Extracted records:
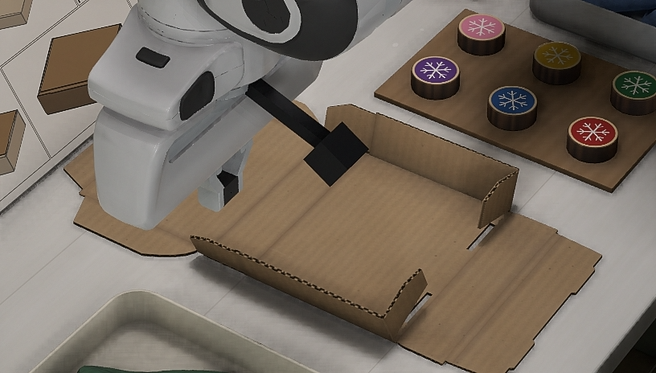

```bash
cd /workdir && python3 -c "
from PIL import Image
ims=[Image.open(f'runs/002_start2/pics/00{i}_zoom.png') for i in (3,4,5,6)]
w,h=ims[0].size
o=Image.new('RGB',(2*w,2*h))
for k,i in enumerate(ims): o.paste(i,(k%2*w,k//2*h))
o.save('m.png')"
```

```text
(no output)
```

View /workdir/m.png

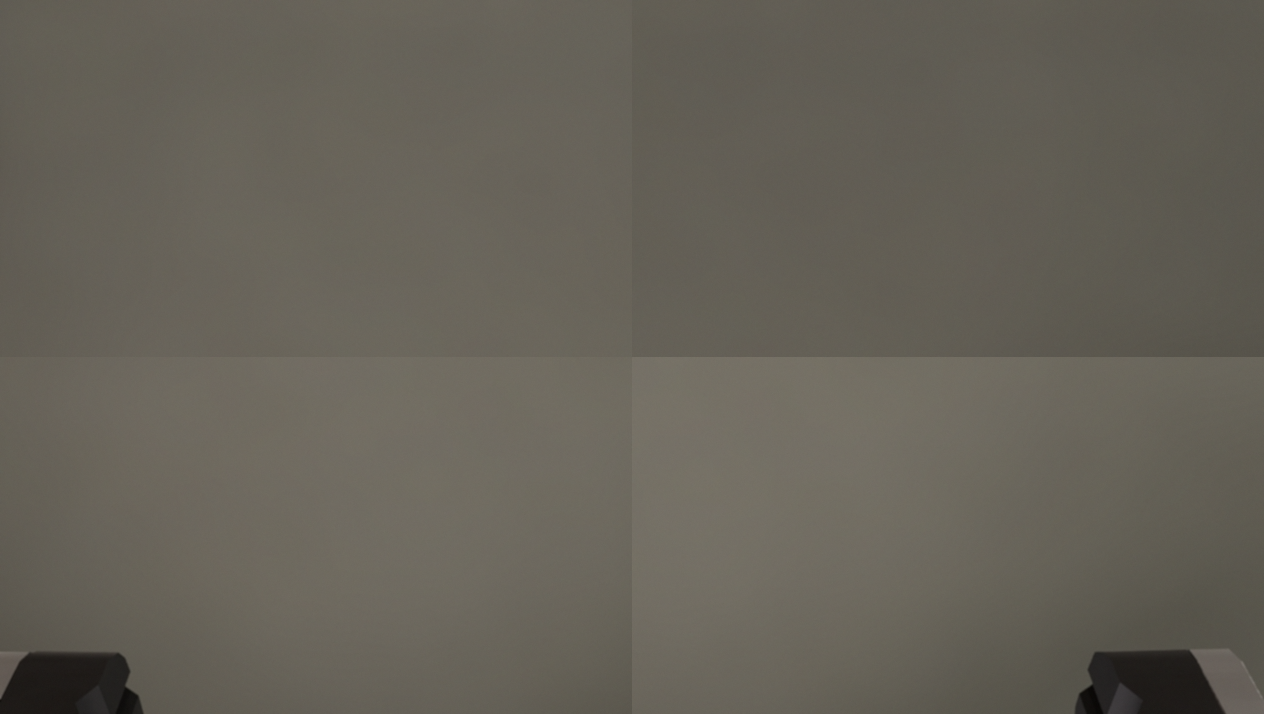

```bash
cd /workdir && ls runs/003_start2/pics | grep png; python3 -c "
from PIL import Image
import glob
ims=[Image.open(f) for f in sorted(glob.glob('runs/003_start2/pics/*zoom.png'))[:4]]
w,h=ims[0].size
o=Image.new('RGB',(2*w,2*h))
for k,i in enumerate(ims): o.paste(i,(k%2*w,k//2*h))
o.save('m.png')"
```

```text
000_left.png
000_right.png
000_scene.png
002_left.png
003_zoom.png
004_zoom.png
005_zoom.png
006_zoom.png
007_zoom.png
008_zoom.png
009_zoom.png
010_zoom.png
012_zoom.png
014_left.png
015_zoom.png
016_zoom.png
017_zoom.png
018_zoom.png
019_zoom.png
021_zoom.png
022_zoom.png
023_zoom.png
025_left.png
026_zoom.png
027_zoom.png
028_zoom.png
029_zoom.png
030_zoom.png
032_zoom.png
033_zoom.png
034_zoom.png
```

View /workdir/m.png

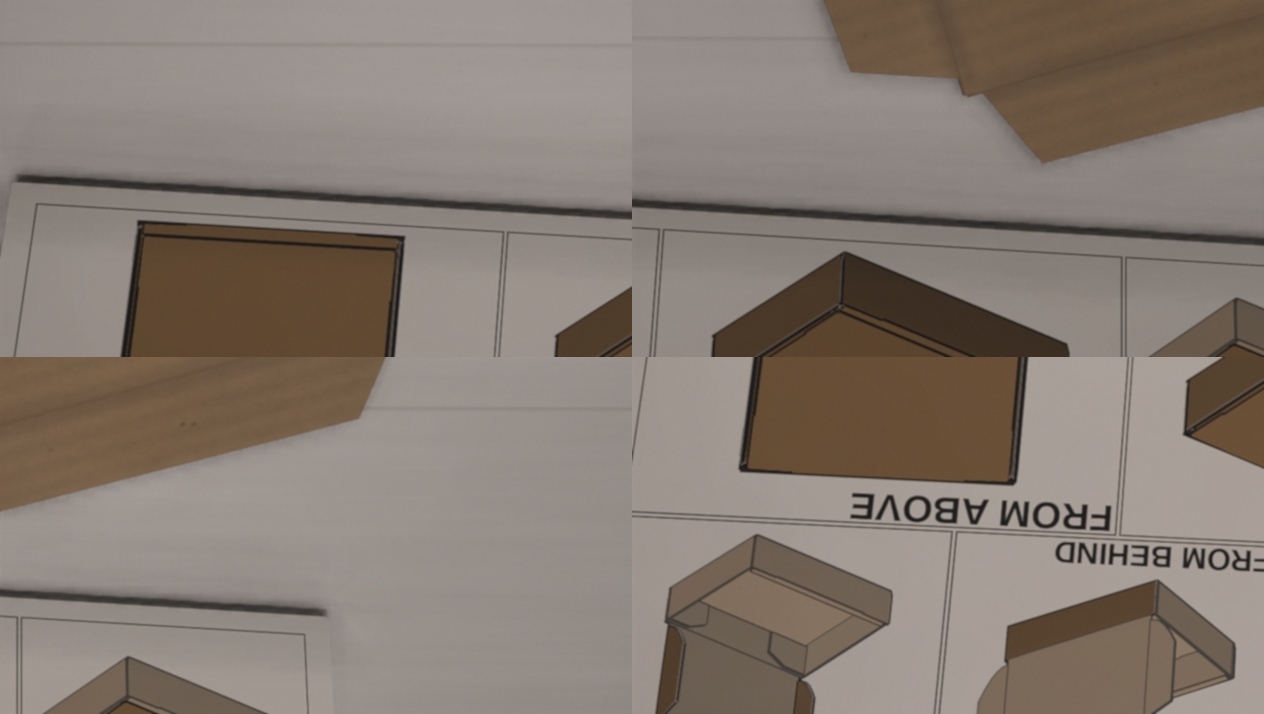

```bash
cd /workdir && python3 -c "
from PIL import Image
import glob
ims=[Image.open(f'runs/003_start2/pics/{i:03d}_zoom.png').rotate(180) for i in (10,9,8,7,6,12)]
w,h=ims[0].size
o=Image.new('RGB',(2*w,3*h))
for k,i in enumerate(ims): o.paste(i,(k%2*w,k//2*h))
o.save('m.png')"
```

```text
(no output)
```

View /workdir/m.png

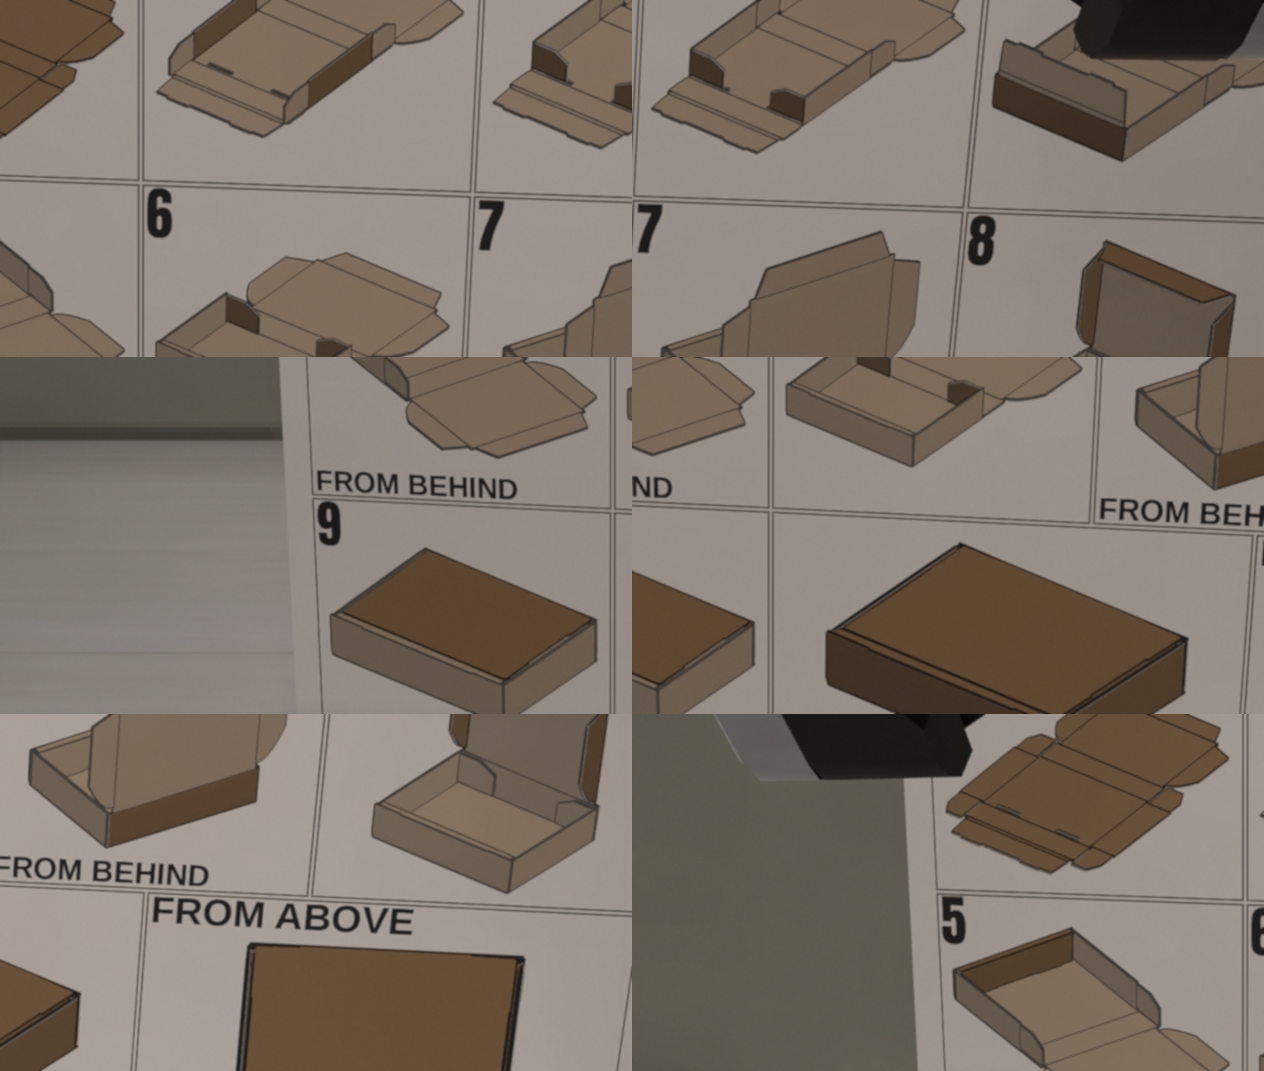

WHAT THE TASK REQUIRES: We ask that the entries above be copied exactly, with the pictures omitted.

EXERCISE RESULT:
```bash
cd /workdir && python3 -c "
from PIL import Image
ims=[Image.open(f'runs/002_start2/pics/00{i}_zoom.png') for i in (3,4,5,6)]
w,h=ims[0].size
o=Image.new('RGB',(2*w,2*h))
for k,i in enumerate(ims): o.paste(i,(k%2*w,k//2*h))
o.save('m.png')"
```

```text
(no output)
```

View /workdir/m.png


```bash
cd /workdir && ls runs/003_start2/pics | grep png; python3 -c "
from PIL import Image
import glob
ims=[Image.open(f) for f in sorted(glob.glob('runs/003_start2/pics/*zoom.png'))[:4]]
w,h=ims[0].size
o=Image.new('RGB',(2*w,2*h))
for k,i in enumerate(ims): o.paste(i,(k%2*w,k//2*h))
o.save('m.png')"
```

```text
000_left.png
000_right.png
000_scene.png
002_left.png
003_zoom.png
004_zoom.png
005_zoom.png
006_zoom.png
007_zoom.png
008_zoom.png
009_zoom.png
010_zoom.png
012_zoom.png
014_left.png
015_zoom.png
016_zoom.png
017_zoom.png
018_zoom.png
019_zoom.png
021_zoom.png
022_zoom.png
023_zoom.png
025_left.png
026_zoom.png
027_zoom.png
028_zoom.png
029_zoom.png
030_zoom.png
032_zoom.png
033_zoom.png
034_zoom.png
```

View /workdir/m.png


```bash
cd /workdir && python3 -c "
from PIL import Image
import glob
ims=[Image.open(f'runs/003_start2/pics/{i:03d}_zoom.png').rotate(180) for i in (10,9,8,7,6,12)]
w,h=ims[0].size
o=Image.new('RGB',(2*w,3*h))
for k,i in enumerate(ims): o.paste(i,(k%2*w,k//2*h))
o.save('m.png')"
```

```text
(no output)
```

View /workdir/m.png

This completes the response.